Design Systems

Why do you do this this way??

My path through the UX discipline has been like building a design system. First, I was a front end developer, which led to curiousity as to why I was coding page elements and layouts a particular way. That led to wondering why the route we’d have users take to do what they came to a site to do, alongside the seemingly obvious revelation “Oh! We’re making these for people!” The visual display of UI elements and their attributes all had meaning and rationale, the text, for clarity for the intended audience. All very evident in hindsight, but learning the minutae of UI design, interaction design, information architecture could be very long trails to follow, so when I would reemerge, the interconnectedness of all of these aspects of design became realized. Beyond that, not only did the different elements of UX design relate to one another to form the entirety, but the ability to convey that to the developers in a way that was clear and extensible became essential. I’ve spent the latest segment of my work life focusing on this approach.

A briefing on Design Systems – gets long, feel free to skip to get to my examples below!

So that brings us to some examples of design systems I had a significant role in creating. They’re always built on the hard work of previous designers, engineers, product folk, and so on, but I’m not only adept in doing so, I outright enjoy it.

Keysight

Style Guide: Basic UI Elements (Dark mode)

An early draft portion of the greater UI Style Guide driving Keysight’s PathWave software initiative:

Screenshot of Keysight Design System Basic UI Elements
Sample shot of Basic UI Elements from the Style Guide. The image above and the link below will take you to the interactive prototype.

https://zk1wqw.axshare.com/#p=basic_elements&c=1&g=0

Style Guide: Specific Components – Documentation Wizard and NEP
Example from Keysight Style Guide
Sample shot of Specific Components from the Style Guide. The image above and the link below will take you to the interactive prototype.

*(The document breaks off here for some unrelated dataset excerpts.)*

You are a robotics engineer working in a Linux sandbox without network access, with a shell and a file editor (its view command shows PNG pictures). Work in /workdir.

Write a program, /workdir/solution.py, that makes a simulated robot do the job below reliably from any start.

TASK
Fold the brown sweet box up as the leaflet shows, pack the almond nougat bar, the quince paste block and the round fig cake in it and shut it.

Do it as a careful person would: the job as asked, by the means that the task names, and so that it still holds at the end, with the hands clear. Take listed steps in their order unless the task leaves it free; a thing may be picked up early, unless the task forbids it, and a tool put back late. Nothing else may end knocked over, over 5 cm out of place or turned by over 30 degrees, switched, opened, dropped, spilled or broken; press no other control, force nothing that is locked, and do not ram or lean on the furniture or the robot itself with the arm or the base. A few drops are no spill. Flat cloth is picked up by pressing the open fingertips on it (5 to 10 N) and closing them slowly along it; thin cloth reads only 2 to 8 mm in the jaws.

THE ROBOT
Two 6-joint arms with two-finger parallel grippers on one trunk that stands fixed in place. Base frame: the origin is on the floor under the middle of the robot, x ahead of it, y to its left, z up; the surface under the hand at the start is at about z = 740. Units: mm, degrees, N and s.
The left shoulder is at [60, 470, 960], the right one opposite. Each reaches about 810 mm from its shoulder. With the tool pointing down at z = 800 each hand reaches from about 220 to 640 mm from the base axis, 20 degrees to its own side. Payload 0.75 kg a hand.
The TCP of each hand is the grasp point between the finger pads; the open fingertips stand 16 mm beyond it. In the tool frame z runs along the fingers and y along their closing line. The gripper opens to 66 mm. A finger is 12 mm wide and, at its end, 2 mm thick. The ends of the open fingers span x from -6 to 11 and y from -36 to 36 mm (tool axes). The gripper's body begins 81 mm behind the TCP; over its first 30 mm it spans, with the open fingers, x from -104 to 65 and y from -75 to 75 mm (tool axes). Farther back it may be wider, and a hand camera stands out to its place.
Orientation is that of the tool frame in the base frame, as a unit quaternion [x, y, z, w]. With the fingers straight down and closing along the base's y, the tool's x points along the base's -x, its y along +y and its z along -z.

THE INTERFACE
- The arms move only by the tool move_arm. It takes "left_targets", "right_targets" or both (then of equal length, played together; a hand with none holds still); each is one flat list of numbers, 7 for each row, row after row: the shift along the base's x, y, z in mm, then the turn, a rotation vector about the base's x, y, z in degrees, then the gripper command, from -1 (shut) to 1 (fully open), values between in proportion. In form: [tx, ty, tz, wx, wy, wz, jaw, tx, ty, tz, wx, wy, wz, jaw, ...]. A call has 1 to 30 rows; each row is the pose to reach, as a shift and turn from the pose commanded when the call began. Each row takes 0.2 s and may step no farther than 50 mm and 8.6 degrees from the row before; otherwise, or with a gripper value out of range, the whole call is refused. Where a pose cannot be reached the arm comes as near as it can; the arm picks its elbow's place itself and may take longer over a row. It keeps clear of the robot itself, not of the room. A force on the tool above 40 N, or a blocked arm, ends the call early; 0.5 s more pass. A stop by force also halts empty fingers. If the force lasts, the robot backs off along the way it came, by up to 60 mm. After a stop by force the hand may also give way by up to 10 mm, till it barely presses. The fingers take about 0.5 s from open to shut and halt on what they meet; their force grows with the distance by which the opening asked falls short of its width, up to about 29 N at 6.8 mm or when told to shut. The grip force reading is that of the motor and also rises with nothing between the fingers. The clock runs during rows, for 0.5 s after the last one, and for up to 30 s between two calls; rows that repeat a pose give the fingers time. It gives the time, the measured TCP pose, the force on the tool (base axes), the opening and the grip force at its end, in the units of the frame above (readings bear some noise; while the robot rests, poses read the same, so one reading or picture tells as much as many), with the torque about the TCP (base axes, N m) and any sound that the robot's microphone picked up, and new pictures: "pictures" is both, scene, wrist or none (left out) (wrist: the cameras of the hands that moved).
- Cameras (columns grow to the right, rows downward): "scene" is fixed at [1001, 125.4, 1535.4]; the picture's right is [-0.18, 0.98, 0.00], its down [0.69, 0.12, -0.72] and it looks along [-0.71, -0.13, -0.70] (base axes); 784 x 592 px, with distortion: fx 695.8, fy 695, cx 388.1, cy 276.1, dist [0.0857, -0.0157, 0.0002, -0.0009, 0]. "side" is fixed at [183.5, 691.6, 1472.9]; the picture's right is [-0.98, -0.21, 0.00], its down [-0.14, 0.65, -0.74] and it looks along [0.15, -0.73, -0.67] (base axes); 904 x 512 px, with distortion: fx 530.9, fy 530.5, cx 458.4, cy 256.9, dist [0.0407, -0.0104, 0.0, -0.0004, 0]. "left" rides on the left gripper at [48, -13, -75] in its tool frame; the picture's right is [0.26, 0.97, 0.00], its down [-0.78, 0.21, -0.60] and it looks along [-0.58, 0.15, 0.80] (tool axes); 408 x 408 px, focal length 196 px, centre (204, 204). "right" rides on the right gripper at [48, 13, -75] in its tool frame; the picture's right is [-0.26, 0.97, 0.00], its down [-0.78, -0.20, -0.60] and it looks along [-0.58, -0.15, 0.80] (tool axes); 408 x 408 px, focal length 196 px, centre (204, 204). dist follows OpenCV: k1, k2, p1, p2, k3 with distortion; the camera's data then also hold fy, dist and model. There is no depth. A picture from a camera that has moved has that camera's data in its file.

https://fkd8qb.axshare.com/#p=numeric_entry_panel

Keysight’s software ecosystem was denser than a platinum dumptruck, so building out complex components became necessary, as not only did individual applications on individual devices have elaborate functionality, we were working towards bringing them all together on the common PathWave platform. (see my Case Study: PathWave for more).

Interaction model and information architecture: Keysight Learning Systems:

Sample image of the Learning
Sample shot of the interaction model and information architecture prototype for the Keysight Learning System Onboarding Application. The image above and the link below will take you to the interactive prototype.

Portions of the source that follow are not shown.